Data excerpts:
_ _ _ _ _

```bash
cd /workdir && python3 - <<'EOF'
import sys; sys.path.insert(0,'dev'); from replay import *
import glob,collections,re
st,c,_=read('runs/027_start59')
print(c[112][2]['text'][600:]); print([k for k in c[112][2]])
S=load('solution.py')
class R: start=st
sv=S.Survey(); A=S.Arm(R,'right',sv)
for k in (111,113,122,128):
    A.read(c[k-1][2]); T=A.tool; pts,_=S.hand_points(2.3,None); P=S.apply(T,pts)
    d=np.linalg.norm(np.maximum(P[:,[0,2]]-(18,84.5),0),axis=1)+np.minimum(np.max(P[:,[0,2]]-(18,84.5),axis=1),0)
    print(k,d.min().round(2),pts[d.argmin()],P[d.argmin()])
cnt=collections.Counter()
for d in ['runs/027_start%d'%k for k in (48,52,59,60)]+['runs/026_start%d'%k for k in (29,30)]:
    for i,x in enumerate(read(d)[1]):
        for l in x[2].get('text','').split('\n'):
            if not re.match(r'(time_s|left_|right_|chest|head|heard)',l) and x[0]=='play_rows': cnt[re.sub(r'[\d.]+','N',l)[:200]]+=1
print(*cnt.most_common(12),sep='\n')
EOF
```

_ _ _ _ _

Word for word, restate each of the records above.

```bash
cd /workdir && python3 - <<'EOF'
import sys; sys.path.insert(0,'dev'); from replay import *
import glob,collections,re
st,c,_=read('runs/027_start59')
print(c[112][2]['text'][600:]); print([k for k in c[112][2]])
S=load('solution.py')
class R: start=st
sv=S.Survey(); A=S.Arm(R,'right',sv)
for k in (111,113,122,128):
    A.read(c[k-1][2]); T=A.tool; pts,_=S.hand_points(2.3,None); P=S.apply(T,pts)
    d=np.linalg.norm(np.maximum(P[:,[0,2]]-(18,84.5),0),axis=1)+np.minimum(np.max(P[:,[0,2]]-(18,84.5),axis=1),0)
    print(k,d.min().round(2),pts[d.argmin()],P[d.argmin()])
cnt=collections.Counter()
for d in ['runs/027_start%d'%k for k in (48,52,59,60)]+['runs/026_start%d'%k for k in (29,30)]:
    for i,x in enumerate(read(d)[1]):
        for l in x[2].get('text','').split('\n'):
            if not re.match(r'(time_s|left_|right_|chest|head|heard)',l) and x[0]=='play_rows': cnt[re.sub(r'[\d.]+','N',l)[:200]]+=1
print(*cnt.most_common(12),sep='\n')
EOF
```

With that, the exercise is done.